Getting the backing for the System Shock reboot proved to be an easy task, but what challenges and triumphs has Stephen experienced during the developing process?
“It’s no secret that we’ve faced some very tough challenges during development and all we can do is thank our backers and those who support the project for sticking by our side during those times,” says Stephen. “We re-evaluated our priorities and made the hard decisions necessary to ensure that the game they backed, the game they wanted would be made the way we promised.
“I can’t share the details of these challenges just yet, but I can say our greatest triumph was pivoting from those setbacks and getting the development back on track in record time. We can’t wait to share the finished game with our fans.”

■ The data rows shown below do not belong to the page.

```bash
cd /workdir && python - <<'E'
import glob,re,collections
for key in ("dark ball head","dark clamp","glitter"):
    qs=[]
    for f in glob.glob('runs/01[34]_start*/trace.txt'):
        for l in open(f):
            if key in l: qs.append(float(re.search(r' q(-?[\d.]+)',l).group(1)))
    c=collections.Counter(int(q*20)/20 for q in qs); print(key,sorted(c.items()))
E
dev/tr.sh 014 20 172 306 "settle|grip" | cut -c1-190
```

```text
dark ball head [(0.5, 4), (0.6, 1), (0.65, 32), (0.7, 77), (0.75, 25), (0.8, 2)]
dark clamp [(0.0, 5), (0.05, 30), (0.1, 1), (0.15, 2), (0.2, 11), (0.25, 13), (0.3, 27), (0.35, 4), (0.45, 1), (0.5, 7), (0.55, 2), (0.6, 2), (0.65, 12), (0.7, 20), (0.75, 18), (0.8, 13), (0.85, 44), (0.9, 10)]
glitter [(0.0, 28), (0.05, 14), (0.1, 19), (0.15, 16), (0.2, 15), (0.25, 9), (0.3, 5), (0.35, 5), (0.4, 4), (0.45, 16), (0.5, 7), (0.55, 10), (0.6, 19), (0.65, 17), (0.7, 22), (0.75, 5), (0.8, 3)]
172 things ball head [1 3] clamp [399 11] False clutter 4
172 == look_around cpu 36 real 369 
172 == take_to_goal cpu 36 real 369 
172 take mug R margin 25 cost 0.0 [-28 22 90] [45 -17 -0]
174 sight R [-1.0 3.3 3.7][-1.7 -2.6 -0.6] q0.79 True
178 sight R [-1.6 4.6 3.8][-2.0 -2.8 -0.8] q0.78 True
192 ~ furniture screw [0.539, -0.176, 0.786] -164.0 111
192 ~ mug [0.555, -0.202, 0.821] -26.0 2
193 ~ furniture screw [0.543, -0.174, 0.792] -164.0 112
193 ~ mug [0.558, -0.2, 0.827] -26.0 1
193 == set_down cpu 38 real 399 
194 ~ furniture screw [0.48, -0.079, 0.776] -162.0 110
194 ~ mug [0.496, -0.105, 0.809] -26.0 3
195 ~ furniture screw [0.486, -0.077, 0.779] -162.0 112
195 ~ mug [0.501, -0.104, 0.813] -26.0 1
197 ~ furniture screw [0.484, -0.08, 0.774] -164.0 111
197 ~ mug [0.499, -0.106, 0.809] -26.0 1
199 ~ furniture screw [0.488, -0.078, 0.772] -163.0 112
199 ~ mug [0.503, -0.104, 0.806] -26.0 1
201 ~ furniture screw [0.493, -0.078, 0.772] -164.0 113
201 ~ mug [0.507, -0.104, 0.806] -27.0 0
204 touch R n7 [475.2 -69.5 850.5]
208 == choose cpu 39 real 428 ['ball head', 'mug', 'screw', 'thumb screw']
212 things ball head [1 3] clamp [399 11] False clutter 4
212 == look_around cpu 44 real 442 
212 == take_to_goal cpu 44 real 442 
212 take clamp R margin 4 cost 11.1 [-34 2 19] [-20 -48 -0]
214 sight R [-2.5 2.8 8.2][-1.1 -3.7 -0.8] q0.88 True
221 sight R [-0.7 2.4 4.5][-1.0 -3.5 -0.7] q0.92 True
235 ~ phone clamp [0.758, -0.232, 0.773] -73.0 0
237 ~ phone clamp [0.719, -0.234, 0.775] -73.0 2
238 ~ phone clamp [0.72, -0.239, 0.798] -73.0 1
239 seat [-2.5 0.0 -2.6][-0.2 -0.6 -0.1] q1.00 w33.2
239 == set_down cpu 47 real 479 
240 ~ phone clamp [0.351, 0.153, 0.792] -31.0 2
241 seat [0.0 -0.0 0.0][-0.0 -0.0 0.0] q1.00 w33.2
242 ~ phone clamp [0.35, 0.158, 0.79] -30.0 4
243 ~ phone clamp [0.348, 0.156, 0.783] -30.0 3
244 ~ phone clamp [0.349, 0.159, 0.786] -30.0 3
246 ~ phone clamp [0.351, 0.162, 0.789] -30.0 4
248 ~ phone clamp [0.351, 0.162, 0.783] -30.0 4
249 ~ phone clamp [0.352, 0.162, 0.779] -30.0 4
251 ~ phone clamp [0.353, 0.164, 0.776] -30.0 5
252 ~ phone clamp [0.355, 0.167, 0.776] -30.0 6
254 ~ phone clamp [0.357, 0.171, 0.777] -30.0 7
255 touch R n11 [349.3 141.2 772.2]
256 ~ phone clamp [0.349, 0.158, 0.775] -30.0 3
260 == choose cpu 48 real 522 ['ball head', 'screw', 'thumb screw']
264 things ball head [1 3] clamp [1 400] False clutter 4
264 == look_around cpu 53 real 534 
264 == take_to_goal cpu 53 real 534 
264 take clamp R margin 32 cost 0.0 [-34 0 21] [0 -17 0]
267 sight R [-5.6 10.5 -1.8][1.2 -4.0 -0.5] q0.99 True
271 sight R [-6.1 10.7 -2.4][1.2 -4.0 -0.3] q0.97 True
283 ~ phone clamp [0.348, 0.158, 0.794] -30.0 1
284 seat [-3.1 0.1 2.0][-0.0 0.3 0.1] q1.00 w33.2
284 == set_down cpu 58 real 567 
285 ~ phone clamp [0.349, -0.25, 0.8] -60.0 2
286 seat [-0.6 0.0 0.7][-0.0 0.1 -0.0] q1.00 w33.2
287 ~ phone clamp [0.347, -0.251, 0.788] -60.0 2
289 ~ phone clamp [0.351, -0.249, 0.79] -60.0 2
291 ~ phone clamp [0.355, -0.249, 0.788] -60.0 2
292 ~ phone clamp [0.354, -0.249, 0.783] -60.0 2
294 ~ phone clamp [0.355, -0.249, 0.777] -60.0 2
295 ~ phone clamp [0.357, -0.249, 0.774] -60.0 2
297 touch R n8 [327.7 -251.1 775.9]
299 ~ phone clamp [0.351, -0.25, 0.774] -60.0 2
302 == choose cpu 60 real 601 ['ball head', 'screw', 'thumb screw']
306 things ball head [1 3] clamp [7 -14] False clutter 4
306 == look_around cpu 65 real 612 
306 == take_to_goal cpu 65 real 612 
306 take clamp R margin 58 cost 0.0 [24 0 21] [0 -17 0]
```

Fans of the franchise and those awaiting the release of the System Shock reboot will be pleased to hear that the development team boasts some of the veterans who have worked on modern-day masterpieces such as BioShock and Fallout: New Vegas. We asked Stephen how important their influence and creativity has been on this project.
“One of the greatest assets we have is the visionary art of Robb Waters – Robb is System Shock. He was there at its inception and brought the original game to life with his art.
“To have him contribute his unique vision on the project is absolutely paramount to its success. The final game will be unlike anything that’s been seen before and that’s a testament to his experience, skill, and passion for creating worlds of unimaginable beauty and horror.”
System Shock is hailed as one of the greatest PC games of all time, but we wanted to know which games Stephen would pick as his all-time favorites.
“Beyond Good & Evil – The characters, story, gameplay, music, every element comes together in perfect harmony to create a truly unforgettable experience. It’s one of the only games I revisit and play all the way through at least once a year.
“S.T.A.L.K.E.R.: Shadow of Chernobyl – The oppressive atmosphere instantly transports you to, ‘The Zone’, a highly irradiated environment surrounding the Chernobyl Nuclear Power Plant and the deserted city of Pripyat many years after the explosion that made the area uninhabitable. You must traverse this wasteland and re-discover your identity and the secrets within all while facing off against the various factions vying for control and horrific mutants roaming the swamps, forests and abandoned cities.
“System Shock 2: It’s a perfect example of what happens when you blend the elements of RPG, FPS and a Metroidvania with a compelling narrative, and superb gameplay and audio design. You get a timeless experience that even 20 years later withstands the test of time.”
We had to ask the question ‘are there any exclusives that you can tell us about the game?’ to which Stephen simply smiled… but what we do know is that the team is anticipating a Q1 2020 launch, and Stephen says “It’ll be worth the wait.”